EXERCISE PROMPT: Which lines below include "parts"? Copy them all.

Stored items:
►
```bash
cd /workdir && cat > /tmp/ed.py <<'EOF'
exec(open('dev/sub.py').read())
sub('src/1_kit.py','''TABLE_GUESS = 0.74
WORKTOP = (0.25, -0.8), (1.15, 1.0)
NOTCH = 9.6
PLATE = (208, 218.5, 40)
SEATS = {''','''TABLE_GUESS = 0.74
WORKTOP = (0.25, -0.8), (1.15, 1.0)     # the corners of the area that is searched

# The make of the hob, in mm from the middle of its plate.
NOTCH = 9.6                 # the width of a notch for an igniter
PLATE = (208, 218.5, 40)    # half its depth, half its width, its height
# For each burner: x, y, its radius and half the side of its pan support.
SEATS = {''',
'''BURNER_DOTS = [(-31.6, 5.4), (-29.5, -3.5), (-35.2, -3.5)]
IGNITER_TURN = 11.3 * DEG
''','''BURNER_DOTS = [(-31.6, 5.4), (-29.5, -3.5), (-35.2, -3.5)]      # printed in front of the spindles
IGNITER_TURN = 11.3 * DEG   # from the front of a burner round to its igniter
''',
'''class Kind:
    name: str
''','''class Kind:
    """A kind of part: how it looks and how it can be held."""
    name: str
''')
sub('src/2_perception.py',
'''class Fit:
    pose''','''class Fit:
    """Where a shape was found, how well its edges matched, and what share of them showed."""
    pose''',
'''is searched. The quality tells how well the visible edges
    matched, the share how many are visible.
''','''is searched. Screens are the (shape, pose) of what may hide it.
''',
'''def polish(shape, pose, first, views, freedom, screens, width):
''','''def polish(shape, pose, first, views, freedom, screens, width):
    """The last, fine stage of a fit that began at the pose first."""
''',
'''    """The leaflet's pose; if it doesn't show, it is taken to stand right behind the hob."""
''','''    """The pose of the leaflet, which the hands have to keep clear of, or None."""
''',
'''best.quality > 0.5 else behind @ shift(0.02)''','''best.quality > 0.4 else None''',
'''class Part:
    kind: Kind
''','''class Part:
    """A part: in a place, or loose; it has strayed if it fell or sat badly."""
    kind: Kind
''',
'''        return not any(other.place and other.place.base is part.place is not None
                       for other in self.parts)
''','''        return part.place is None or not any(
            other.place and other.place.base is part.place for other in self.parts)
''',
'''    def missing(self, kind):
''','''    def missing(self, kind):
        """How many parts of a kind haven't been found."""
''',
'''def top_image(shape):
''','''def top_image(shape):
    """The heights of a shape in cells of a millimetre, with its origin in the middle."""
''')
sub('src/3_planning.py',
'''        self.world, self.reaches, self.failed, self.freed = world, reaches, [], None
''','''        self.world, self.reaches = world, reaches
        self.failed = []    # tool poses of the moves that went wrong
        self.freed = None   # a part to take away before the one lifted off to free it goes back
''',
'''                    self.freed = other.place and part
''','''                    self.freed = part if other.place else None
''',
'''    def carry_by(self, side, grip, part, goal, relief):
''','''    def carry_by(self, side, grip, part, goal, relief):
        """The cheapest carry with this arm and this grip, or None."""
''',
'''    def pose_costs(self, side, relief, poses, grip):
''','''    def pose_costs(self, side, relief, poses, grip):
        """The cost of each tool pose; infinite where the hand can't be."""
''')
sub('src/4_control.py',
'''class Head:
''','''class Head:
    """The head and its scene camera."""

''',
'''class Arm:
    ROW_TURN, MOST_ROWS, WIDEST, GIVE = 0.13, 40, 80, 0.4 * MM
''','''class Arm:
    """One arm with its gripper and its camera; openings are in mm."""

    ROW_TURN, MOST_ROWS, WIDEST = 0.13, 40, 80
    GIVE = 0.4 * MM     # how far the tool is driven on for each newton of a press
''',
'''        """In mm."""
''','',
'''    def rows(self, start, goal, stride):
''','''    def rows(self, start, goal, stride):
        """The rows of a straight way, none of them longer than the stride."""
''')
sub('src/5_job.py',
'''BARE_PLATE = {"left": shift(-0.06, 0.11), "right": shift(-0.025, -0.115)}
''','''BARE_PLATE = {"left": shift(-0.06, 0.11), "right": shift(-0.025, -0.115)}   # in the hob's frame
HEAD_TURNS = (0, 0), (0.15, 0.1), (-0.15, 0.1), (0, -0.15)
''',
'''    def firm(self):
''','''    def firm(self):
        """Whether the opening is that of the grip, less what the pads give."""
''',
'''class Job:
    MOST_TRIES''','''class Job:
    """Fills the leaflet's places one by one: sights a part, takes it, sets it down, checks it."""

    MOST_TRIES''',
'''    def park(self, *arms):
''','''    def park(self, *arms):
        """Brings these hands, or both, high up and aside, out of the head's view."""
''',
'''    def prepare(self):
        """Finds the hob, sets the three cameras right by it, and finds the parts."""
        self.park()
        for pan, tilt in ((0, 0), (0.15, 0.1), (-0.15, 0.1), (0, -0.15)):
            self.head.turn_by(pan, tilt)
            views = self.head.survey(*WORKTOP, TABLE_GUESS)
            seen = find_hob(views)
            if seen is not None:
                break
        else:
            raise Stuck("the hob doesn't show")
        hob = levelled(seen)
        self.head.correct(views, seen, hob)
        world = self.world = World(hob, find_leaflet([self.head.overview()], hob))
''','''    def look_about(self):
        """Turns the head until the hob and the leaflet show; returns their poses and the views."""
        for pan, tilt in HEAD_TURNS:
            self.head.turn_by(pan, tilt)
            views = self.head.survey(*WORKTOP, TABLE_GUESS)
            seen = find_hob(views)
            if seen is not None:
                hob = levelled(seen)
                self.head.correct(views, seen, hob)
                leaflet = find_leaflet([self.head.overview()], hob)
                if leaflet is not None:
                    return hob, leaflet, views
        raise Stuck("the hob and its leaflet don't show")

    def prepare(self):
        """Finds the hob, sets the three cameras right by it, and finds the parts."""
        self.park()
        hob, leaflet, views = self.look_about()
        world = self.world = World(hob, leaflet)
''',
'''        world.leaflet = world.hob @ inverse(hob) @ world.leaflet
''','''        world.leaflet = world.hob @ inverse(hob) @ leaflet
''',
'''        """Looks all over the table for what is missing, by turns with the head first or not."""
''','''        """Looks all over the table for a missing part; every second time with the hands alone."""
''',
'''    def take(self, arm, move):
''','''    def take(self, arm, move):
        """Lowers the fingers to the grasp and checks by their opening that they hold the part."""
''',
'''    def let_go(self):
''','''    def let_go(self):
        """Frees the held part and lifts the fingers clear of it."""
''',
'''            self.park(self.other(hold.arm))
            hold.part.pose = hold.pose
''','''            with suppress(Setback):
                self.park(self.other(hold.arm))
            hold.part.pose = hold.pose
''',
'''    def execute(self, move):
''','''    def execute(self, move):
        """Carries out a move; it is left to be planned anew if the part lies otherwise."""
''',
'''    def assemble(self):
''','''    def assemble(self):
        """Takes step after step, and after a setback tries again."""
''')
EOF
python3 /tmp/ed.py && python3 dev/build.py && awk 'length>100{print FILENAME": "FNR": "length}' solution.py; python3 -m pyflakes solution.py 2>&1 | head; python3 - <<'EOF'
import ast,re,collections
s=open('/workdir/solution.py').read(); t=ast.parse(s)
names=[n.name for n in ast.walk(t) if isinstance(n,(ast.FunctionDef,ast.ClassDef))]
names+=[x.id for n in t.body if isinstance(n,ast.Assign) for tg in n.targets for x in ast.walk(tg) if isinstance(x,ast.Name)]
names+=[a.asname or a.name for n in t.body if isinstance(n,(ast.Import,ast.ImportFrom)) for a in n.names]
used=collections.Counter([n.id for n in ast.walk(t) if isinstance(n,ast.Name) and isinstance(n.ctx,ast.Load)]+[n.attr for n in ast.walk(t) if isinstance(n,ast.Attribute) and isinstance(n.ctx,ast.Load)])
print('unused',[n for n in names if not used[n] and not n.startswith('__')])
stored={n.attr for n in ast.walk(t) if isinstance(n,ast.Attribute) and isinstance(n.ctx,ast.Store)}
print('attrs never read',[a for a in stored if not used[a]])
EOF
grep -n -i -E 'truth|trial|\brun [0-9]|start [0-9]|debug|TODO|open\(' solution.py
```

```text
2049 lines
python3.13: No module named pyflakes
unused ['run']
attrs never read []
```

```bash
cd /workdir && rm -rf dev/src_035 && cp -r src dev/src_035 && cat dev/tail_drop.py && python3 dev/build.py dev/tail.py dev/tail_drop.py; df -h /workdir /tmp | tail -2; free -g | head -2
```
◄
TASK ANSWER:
                       for other in self.parts)
            other.place and other.place.base is part.place for other in self.parts)
        """How many parts of a kind haven't been found."""
        """Finds the hob, sets the three cameras right by it, and finds the parts."""
        """Finds the hob, sets the three cameras right by it, and finds the parts."""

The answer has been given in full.